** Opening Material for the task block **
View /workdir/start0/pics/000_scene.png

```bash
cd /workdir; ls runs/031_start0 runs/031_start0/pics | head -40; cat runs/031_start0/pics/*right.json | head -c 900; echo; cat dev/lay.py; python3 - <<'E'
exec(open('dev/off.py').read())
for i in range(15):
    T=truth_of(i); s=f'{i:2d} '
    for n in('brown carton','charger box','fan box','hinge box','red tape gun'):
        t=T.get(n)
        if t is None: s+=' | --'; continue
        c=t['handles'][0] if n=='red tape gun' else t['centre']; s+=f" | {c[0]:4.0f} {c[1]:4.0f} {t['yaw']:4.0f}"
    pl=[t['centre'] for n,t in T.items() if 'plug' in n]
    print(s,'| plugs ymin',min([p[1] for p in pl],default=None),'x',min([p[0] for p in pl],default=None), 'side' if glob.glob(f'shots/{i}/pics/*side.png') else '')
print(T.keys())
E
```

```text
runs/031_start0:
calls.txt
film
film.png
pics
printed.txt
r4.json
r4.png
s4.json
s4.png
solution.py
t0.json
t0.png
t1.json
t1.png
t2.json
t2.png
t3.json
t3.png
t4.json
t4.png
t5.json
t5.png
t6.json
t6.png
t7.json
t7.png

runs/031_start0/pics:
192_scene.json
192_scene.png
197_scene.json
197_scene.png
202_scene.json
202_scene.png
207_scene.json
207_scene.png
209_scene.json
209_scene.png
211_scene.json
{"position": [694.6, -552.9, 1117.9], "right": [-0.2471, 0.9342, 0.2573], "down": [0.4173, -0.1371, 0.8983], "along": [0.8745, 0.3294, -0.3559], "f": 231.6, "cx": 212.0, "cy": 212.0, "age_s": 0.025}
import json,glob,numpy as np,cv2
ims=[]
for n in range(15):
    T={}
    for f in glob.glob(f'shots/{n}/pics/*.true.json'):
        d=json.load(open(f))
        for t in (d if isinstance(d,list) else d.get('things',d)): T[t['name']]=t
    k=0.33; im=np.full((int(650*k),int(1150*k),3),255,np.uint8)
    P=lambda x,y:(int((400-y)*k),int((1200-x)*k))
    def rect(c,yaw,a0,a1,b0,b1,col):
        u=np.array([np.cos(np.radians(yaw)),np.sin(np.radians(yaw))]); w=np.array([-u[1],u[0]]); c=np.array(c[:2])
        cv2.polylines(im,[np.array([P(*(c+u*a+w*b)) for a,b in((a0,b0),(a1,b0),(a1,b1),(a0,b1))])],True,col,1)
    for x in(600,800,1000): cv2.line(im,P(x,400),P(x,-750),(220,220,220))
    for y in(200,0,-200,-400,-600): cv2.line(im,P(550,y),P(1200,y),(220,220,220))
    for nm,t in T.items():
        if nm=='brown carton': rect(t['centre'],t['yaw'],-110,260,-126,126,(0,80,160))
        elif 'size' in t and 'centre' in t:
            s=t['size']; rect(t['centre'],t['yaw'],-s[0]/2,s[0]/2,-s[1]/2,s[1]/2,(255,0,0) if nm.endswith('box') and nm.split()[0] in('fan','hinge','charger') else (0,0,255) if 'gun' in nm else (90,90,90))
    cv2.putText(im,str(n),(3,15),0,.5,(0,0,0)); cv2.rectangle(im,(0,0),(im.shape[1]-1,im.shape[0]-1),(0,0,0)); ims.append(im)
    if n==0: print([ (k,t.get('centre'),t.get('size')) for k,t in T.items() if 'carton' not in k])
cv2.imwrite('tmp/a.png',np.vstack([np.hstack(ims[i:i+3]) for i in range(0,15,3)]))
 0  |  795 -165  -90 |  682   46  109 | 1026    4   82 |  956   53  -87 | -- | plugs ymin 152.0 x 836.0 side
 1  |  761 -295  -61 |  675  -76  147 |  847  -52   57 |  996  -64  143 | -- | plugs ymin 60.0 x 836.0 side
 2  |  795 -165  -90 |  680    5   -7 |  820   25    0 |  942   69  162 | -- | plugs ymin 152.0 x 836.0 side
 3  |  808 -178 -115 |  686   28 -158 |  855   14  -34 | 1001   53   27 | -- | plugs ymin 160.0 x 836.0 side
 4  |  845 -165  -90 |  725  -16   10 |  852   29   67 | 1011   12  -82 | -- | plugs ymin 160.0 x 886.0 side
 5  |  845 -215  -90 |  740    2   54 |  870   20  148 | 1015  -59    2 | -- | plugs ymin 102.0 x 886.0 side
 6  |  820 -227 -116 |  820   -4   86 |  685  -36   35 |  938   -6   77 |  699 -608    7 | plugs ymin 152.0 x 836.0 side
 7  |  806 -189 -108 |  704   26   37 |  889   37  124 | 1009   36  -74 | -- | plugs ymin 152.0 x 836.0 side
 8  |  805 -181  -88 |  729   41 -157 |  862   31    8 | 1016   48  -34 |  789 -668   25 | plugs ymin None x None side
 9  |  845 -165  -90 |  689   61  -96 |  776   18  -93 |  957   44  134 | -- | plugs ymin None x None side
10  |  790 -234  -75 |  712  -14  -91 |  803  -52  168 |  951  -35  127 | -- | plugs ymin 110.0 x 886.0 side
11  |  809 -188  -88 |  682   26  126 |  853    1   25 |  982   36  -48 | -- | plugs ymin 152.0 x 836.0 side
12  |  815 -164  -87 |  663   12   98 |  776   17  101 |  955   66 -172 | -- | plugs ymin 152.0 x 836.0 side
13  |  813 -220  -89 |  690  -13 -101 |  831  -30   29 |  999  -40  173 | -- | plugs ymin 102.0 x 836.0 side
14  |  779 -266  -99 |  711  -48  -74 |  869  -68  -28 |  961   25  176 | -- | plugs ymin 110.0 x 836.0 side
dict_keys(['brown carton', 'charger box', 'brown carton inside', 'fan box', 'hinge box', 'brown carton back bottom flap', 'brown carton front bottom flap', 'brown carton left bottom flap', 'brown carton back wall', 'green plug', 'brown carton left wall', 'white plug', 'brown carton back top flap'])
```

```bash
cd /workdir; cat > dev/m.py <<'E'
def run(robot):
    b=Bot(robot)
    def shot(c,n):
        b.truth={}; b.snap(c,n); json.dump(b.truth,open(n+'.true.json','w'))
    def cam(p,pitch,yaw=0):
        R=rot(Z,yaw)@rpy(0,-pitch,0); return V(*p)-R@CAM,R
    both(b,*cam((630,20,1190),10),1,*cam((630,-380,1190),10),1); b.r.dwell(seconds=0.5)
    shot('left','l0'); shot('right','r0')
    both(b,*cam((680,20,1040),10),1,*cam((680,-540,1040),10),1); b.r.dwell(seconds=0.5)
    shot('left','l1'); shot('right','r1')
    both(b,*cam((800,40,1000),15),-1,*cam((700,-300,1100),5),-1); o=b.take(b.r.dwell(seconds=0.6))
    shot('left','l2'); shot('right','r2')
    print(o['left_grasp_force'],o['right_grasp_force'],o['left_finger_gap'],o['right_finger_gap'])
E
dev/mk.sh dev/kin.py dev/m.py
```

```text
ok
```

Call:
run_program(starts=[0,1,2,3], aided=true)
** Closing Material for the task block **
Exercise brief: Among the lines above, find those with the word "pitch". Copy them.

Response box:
    def cam(p,pitch,yaw=0):
        R=rot(Z,yaw)@rpy(0,-pitch,0); return V(*p)-R@CAM,R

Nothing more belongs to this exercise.